The higher a person’s immunity to dengue virus, the lower their risk of Zika infection, an international team of scientists led by the University of Pittsburgh Graduate School of Public Health, Yale School of Public Health and University of Florida report in the journal Science.
The study – which followed nearly 1,500 people living in a poor neighborhood at the heart of the 2015 Zika outbreak in Brazil – also provides evidence that Brazil’s Zika epidemic has largely petered out because enough people acquired immunity to reduce the efficiency of transmission.
“Take that with a grain of salt, though,” said co-senior author Ernesto T.A. Marques, M.D., Ph.D., associate professor in Pitt Public Health’s Department of Infectious Diseases and Microbiology and public health researcher at Fundação Oswaldo Cruz in Brazil. “Our study was in a very small urban area, and it is likely that in other parts of Brazil, even different neighborhoods within the same city, people are still susceptible to Zika infection.”
The discovery relied on tests for dengue and Zika developed by Marques and his team and patented by Pitt. Marques is scientific director of Cura Zika, an international alliance to spur research into Zika, microcephaly and other congenital conditions it causes in babies.

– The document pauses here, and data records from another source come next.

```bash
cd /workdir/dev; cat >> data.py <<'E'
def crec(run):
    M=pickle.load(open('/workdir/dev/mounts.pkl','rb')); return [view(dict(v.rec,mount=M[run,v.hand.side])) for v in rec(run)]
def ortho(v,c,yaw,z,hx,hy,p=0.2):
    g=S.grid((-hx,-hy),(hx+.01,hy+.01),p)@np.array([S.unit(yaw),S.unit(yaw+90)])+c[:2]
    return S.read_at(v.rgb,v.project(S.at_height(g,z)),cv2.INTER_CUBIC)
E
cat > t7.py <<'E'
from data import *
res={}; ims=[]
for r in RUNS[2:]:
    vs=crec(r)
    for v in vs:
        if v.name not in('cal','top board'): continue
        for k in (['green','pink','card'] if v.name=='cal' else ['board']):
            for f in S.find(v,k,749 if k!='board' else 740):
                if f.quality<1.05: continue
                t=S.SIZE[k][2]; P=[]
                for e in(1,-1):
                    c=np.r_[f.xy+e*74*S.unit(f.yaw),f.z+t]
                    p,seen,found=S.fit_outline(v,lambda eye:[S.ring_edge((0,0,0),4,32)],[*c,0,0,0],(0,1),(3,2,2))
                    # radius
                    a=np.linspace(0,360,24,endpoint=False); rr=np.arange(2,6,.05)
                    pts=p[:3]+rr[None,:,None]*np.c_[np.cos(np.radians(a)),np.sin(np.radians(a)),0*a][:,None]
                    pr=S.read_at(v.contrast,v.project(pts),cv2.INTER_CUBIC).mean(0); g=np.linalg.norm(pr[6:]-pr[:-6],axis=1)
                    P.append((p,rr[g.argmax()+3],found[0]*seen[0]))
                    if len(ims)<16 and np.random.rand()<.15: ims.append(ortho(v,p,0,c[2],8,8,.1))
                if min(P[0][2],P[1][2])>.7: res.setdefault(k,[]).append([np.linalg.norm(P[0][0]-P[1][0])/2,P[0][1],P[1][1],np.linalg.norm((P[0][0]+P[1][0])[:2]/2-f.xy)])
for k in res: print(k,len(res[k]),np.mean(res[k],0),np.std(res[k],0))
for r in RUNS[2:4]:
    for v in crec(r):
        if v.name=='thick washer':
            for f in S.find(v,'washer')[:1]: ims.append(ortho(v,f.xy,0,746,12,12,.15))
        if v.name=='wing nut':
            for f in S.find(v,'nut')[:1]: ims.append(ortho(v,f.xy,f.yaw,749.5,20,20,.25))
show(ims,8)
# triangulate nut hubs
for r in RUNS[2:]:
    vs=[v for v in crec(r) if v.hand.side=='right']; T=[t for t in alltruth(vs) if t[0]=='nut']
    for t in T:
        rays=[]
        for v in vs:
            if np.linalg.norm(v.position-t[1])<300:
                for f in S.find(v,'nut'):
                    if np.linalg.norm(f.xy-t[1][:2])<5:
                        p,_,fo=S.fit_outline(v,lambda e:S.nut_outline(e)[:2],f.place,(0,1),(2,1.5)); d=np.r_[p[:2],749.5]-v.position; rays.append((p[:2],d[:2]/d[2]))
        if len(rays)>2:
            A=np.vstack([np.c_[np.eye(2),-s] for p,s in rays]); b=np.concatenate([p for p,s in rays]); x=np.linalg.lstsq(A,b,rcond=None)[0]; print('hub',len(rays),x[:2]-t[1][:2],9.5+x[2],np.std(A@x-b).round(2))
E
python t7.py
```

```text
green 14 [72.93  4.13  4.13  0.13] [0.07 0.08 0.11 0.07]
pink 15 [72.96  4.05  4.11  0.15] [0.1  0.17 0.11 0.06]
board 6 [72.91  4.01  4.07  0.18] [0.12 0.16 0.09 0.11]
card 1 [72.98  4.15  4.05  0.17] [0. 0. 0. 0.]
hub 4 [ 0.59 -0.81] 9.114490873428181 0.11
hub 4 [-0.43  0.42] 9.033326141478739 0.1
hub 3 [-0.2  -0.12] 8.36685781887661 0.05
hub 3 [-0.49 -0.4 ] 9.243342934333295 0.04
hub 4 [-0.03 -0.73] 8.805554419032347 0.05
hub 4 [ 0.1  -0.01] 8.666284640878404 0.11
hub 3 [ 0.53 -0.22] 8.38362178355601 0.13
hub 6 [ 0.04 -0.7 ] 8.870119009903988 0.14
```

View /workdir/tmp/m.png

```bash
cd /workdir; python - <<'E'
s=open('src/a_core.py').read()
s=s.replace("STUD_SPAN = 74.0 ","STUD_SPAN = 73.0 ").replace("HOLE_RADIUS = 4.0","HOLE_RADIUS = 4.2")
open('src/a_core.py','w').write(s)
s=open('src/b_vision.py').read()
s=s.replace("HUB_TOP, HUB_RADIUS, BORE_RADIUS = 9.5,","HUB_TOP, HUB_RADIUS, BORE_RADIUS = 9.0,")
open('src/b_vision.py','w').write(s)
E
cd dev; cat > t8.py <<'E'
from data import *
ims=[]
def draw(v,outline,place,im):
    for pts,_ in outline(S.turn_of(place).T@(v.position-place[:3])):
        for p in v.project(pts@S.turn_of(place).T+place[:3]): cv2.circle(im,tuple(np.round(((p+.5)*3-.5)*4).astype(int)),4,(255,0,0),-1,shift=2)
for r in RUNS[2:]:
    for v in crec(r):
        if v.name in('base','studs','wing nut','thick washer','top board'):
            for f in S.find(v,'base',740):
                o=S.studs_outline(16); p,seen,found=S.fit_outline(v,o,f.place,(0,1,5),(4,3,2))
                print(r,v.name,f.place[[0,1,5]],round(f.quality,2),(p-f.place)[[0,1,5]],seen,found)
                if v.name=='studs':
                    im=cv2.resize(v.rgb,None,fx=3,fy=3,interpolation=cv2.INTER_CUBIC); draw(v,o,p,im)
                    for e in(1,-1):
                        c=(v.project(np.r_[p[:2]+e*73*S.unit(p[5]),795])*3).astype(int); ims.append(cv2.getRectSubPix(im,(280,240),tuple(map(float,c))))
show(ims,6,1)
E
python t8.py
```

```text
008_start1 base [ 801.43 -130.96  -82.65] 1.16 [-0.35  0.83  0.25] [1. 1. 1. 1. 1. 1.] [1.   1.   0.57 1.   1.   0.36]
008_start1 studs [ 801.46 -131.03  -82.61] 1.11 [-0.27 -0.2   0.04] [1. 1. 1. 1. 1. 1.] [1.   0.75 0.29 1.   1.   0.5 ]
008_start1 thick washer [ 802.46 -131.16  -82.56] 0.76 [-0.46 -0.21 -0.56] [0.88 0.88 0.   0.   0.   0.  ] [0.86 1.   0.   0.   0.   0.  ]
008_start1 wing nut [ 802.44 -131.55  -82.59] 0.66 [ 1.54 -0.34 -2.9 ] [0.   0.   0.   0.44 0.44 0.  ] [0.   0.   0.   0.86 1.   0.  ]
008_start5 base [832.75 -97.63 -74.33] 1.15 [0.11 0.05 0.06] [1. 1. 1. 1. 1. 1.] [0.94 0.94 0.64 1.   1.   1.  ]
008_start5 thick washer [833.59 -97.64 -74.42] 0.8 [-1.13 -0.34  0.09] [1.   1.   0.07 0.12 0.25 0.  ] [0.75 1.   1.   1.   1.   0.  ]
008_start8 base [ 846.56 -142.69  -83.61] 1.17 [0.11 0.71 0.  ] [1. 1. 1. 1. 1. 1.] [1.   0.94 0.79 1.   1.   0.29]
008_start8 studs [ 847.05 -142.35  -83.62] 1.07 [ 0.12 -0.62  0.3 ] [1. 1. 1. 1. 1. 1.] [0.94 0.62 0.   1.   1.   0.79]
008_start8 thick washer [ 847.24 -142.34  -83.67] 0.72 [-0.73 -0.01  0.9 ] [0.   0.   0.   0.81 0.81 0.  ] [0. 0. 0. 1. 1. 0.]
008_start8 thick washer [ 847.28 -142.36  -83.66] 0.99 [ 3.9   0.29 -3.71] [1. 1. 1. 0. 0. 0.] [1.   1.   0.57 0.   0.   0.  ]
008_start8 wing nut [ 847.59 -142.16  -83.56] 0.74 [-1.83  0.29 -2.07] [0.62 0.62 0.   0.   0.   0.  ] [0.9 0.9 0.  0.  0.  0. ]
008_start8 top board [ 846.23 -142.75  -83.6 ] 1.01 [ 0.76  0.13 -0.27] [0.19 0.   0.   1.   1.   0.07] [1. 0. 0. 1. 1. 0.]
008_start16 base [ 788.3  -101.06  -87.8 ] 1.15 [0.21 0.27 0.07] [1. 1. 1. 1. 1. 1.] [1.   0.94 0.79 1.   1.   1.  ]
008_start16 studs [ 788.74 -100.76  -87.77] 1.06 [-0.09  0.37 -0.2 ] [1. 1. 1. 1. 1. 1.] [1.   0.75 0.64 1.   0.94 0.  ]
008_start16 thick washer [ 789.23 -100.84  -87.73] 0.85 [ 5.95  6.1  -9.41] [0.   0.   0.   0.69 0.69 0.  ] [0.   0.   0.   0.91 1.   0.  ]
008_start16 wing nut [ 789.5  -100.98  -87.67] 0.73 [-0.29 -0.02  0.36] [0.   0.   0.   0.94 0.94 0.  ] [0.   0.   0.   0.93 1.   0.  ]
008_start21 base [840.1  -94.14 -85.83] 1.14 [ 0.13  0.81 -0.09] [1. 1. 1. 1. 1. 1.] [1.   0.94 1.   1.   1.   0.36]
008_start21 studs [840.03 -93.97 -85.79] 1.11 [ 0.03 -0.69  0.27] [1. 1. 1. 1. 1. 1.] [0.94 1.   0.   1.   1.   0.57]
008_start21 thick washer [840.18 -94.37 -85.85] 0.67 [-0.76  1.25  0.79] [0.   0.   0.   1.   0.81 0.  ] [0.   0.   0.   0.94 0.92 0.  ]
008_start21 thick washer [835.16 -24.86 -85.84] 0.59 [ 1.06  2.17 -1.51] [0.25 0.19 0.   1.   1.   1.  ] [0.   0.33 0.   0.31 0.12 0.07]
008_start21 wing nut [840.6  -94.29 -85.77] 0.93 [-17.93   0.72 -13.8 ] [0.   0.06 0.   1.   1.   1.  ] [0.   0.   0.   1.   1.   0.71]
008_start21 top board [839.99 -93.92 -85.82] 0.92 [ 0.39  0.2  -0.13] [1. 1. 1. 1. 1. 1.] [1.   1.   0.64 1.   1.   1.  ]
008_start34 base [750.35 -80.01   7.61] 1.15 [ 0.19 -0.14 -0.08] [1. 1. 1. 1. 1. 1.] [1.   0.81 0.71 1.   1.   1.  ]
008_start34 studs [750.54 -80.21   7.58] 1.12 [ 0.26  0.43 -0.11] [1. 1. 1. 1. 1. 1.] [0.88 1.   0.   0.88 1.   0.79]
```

The research team tapped into a long-running study of the health of people living in urban slums in Salvador, a city in northeast Brazil, led by co-senior author Albert Ko, M.D., chair of epidemiology at the Yale School of Public Health. Study participants gave multiple blood samples before, during and after the Zika epidemic. Samples collected in October 2014 and March 2015 were almost entirely negative for Zika, but by October 2015, 63 percent showed evidence of Zika infection.
Before the Zika outbreak, a subset of 642 participants also had been tested for previous dengue infection, and 86 percent were positive. Specifically, the test assessed the level of antibodies the participants had in their blood against dengue. The team found that each doubling of dengue antibody levels corresponded to a 9 percent reduction in risk of Zika.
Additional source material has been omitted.